US 11,741,947 B2
Transformer transducer: one model unifying streaming and non-streaming speech recognition
Anshuman Tripathi, Mountain View, CA (US); Hasim Sak, Santa Clara, CA (US); Han Lu, Santa Clara, CA (US); Qian Zhang, Mountain View, CA (US); and Jaeyoung Kim, Mountain View, CA (US)
Assigned to Google LLC, Mountain View, CA (US)
Filed by Google LLC, Mountain View, CA (US)
Filed on Mar. 23, 2021, as Appl. No. 17/210,465.
Claims priority of provisional application 63/087,817, filed on Oct. 5, 2020.
Prior Publication US 2022/0108689 A1, Apr. 7, 2022
Int. Cl. G10L 15/16 (2006.01); G06N 3/04 (2023.01); G06N 3/088 (2023.01); G10L 15/06 (2013.01); G10L 15/197 (2013.01); G10L 15/22 (2006.01); G10L 15/30 (2013.01)
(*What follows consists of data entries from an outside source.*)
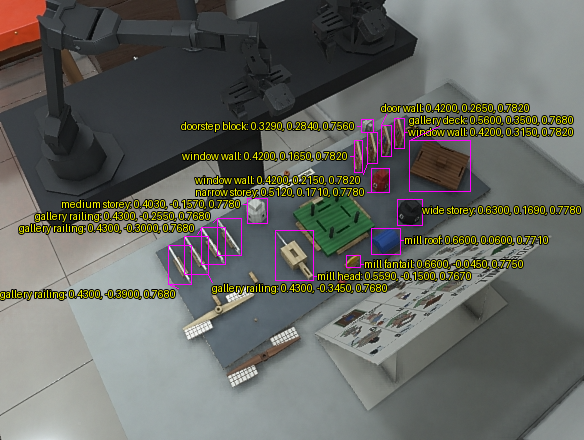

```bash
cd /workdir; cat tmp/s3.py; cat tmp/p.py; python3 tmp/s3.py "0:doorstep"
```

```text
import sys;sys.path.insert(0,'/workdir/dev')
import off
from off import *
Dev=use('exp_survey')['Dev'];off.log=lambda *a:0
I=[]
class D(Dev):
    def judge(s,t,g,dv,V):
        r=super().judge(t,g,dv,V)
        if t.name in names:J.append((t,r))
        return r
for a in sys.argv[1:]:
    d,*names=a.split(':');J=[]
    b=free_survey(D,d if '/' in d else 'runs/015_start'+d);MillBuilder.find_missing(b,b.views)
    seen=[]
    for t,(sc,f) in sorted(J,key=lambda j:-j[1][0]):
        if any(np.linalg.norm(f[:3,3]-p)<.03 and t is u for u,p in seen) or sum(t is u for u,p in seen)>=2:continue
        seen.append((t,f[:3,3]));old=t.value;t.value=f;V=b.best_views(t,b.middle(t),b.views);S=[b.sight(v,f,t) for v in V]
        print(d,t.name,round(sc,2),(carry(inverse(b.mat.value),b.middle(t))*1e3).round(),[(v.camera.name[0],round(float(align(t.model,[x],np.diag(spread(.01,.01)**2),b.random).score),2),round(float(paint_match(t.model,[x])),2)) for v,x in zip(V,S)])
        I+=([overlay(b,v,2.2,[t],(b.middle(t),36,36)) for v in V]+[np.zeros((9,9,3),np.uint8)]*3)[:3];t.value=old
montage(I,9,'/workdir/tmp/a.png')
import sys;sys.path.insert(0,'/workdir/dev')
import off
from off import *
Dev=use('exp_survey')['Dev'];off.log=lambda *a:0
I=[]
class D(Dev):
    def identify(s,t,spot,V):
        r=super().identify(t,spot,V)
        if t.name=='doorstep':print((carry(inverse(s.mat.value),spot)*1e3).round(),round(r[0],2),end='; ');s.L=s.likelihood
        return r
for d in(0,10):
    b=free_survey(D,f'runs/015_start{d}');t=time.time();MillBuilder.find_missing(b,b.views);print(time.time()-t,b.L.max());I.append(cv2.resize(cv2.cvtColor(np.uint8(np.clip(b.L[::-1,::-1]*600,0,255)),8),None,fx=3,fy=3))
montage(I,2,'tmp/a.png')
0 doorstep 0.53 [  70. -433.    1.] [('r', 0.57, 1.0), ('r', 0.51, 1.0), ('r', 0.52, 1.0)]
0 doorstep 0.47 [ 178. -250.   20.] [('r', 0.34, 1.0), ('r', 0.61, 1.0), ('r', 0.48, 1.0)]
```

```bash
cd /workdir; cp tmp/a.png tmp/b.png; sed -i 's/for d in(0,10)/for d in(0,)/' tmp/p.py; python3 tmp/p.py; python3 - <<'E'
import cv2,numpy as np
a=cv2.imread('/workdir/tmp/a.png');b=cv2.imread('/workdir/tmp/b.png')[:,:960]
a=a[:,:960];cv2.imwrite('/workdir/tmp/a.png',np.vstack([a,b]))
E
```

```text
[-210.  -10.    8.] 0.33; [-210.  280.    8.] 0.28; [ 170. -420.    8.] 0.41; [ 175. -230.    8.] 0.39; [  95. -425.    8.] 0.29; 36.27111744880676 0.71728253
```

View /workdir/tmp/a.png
CPC G10L 15/16 (2013.01) [G06N 3/04 (2013.01); G06N 3/088 (2013.01); G10L 15/063 (2013.01); G10L 15/197 (2013.01); G10L 15/22 (2013.01); G10L 15/30 (2013.01)] 27 Claims
OG exemplary drawing
 
1. A single transformer-transducer model for unifying streaming and non-streaming speech recognition, the single transformer-transducer model comprising:
an audio encoder configured to:
receive, as input, a sequence of acoustic frames; and
generate, at each of a plurality of time steps, a higher order feature representation for a corresponding acoustic frame in the sequence of acoustic frames;
a label encoder configured to:
receive, as input, a sequence of non-blank symbols output by a final softmax layer; and
generate, at each of the plurality of time steps, a dense representation; and
a joint network configured to:
receive, as input, the higher order feature representation generated by the audio encoder at each of the plurality of time steps and the dense representation generated by the label encoder at each of the plurality of time steps; and
generate, at each of the plurality of time steps, a probability distribution over possible speech recognition hypothesis at the corresponding time step,
wherein the audio encoder comprises a neural network having a plurality of transformer layers, the plurality of transformer layers comprising:
an initial stack of transformer layers each trained with zero look ahead audio context; and
a final stack of transformer layers each trained with a variable look ahead audio context.